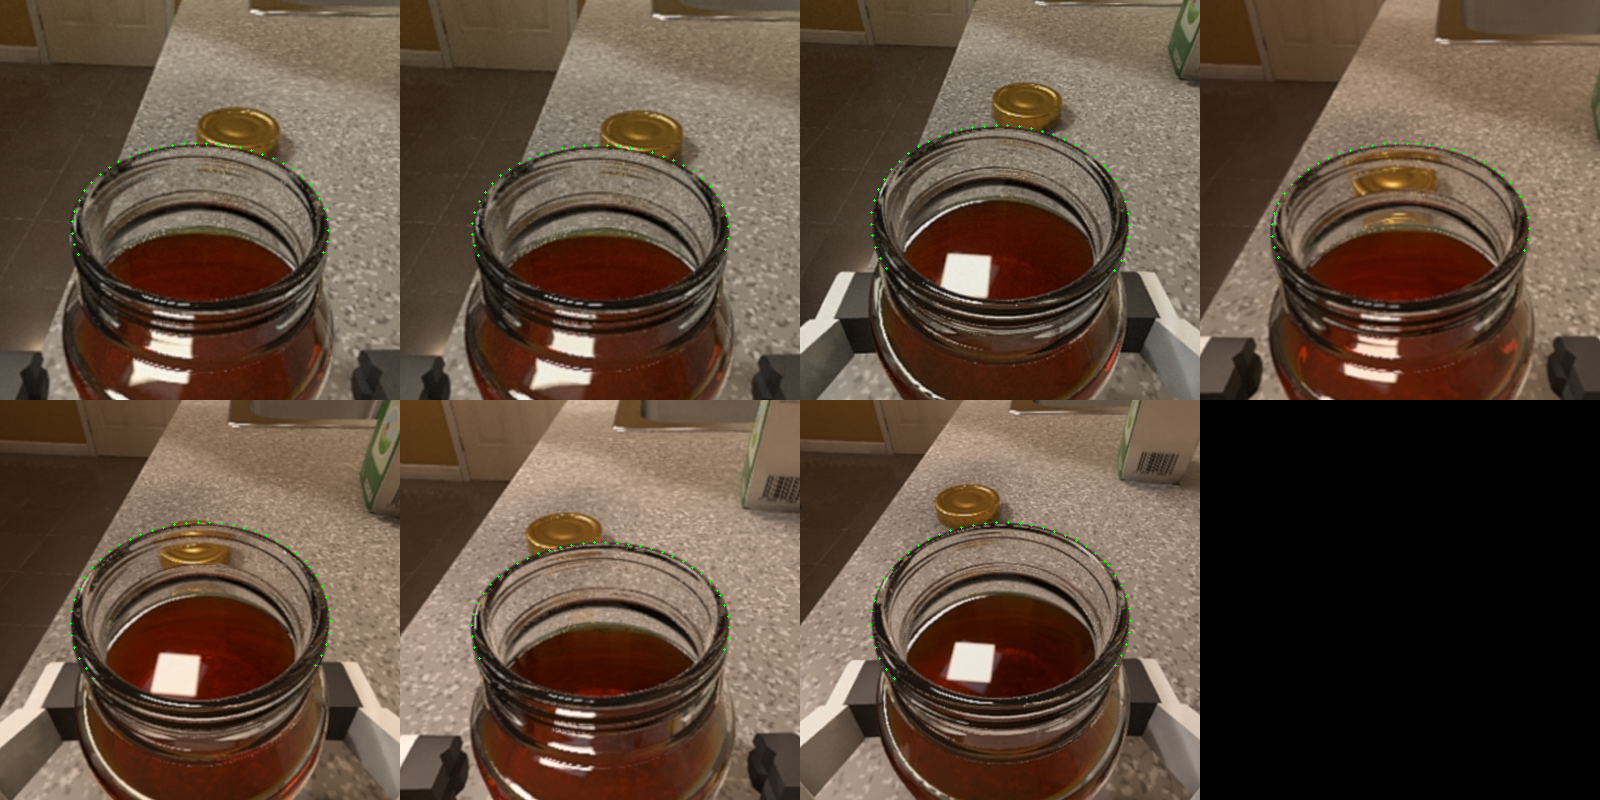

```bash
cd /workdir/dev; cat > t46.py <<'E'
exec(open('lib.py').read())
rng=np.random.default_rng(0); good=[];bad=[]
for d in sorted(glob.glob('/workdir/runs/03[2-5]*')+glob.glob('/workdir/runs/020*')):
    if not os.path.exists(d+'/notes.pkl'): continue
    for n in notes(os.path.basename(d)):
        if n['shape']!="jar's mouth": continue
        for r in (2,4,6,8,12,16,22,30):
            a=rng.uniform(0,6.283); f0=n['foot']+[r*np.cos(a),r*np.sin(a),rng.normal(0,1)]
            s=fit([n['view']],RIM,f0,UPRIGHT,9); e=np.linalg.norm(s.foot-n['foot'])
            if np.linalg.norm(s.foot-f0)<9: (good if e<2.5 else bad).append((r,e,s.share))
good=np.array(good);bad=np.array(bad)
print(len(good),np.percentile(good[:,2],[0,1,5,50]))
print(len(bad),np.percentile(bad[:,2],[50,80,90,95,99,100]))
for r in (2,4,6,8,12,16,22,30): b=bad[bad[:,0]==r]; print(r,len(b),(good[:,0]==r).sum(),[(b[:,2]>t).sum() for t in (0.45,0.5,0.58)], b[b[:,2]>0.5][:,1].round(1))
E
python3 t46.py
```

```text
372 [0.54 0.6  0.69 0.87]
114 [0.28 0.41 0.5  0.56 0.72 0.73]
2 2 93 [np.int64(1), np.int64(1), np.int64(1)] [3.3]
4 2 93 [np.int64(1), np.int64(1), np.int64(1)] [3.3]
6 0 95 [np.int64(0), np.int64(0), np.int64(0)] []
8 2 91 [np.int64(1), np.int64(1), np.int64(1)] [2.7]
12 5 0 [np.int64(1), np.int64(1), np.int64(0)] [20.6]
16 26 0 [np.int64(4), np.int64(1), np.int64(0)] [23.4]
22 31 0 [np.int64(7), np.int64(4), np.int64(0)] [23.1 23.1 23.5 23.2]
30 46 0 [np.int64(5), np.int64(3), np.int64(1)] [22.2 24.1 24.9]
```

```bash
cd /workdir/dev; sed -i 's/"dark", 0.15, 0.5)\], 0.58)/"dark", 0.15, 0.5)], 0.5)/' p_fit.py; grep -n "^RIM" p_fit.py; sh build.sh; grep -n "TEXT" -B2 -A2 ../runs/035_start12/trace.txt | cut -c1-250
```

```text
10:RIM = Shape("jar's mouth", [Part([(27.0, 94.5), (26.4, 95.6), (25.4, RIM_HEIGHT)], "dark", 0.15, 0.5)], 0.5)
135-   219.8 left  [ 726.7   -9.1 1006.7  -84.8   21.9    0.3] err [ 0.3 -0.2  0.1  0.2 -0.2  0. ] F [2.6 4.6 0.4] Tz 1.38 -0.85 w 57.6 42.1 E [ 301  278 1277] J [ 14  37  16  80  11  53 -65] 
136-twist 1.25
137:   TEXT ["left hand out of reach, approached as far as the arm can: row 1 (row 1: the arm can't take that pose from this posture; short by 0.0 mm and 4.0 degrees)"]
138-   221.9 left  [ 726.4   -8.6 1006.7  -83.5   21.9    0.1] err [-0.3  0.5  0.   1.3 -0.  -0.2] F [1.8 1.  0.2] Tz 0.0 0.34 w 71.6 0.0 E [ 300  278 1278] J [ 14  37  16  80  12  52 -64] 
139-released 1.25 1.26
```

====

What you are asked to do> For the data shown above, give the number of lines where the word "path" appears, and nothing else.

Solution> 2